Politique de taux des banques centrales :
un choix difficile entre croissance et inflation

              La Banque d’Angleterre (BoE) a surpris l’ensemble des marchés financiers mondiaux, en relevant son taux d’intérêt directeur de 25 points à 5,25%. Bien que prévue par les marchés, cette augmentation est intervenue plus taux qu’ils ne l’avaient anticipé dans leur globalité. De nombreux intervenants projetaient qu’elle interviendrait dans le courant du premier trimestre de 2007.

              Cette décision est inquiétante car elle est l’expression de l’inquiétude qui habite les responsables de la banque centrale d’Angleterre. Depuis plusieurs mois en effet, des signes persistants montrent que l’inflation s’est durablement installée au-dessus de 2%. La hausse des prix a atteint au mois de novembre 2,7% sur un an. Il faut se référer au mois de juillet 2001, c’est à dire quelques semaines avant les tragiques évènements du 11 septembre, pour retrouver un taux aussi élevé.

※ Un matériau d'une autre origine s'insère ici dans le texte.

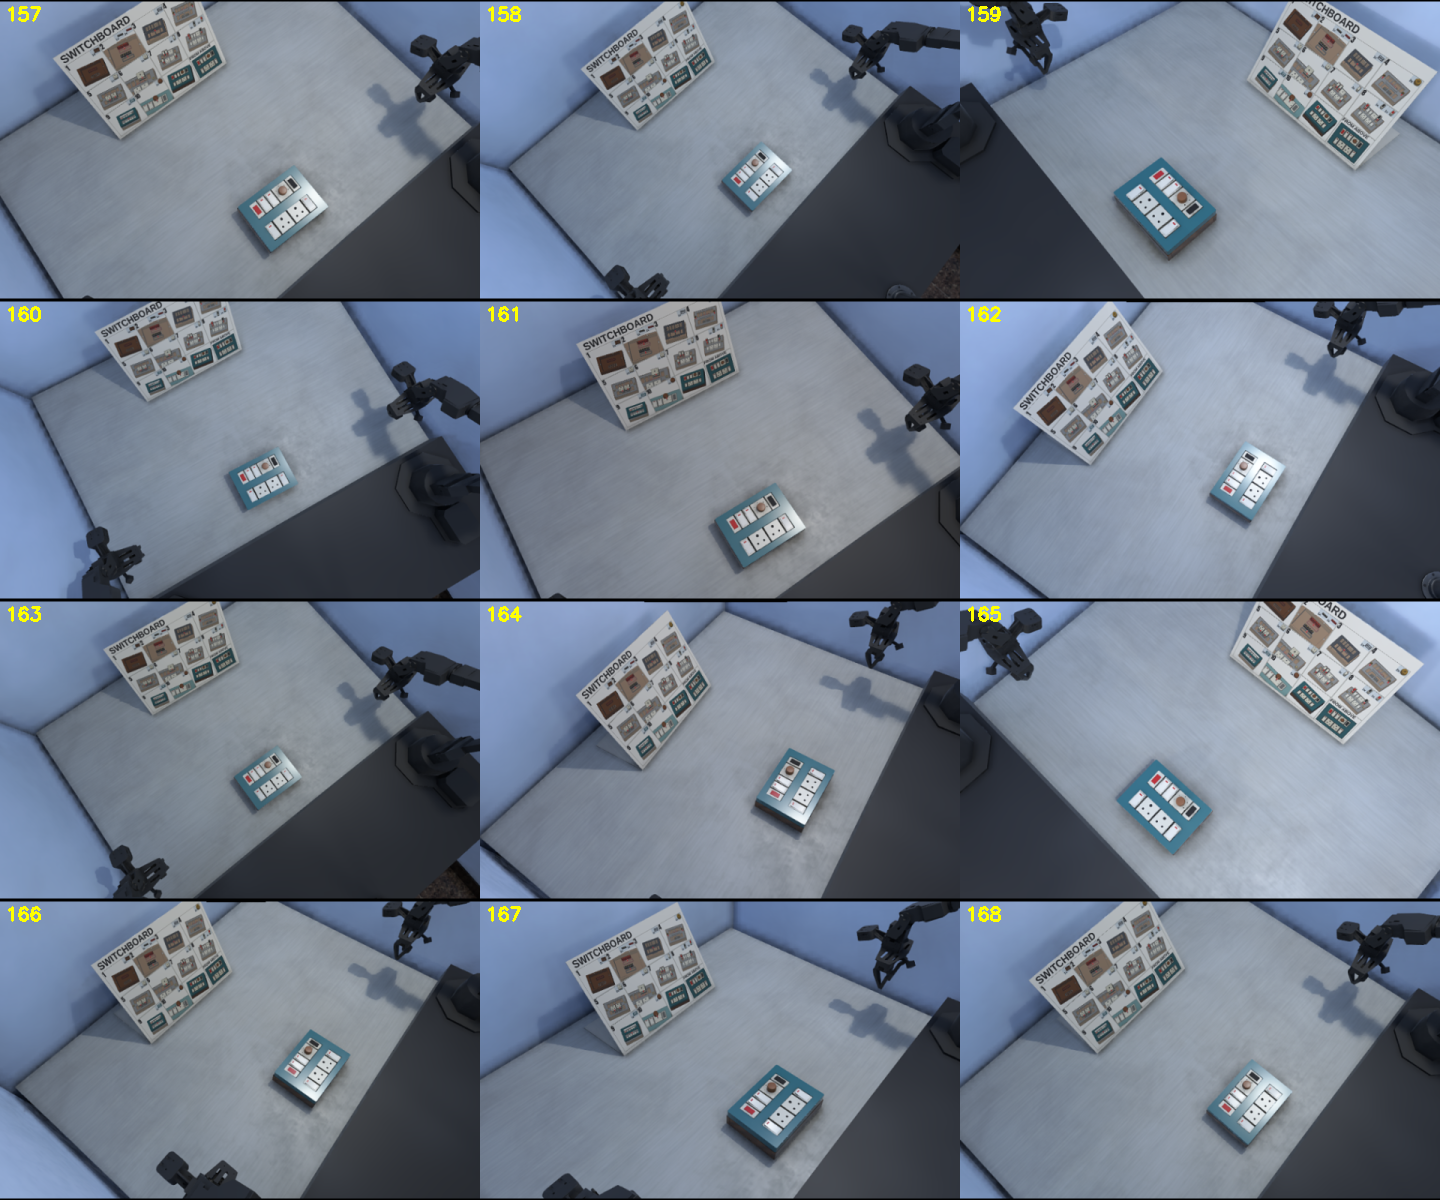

En décidant l’augmentation de son taux d’intérêt directeur, la BoE a envoyé un signal fort et plus tôt que prévu en direction des différents acteurs de la scène politique, économique et sociale du royaume : les syndicats, les chefs d’entreprises comme les responsables politiques gouvernementaux. La proximité de l’augmentation de ce même taux de base avec celle de 0,25 intervenue au mois de novembre dernier, indique la grande vigilance dont font preuve les gardiens du sterling. Il est très probable que l’avant dernière augmentation n’a pas encore été « digérée ». Dans ce cas, elle trouvera immanquablement une traduction sur la consommation des ménages, comme c’est toujours le cas en pareille circonstance.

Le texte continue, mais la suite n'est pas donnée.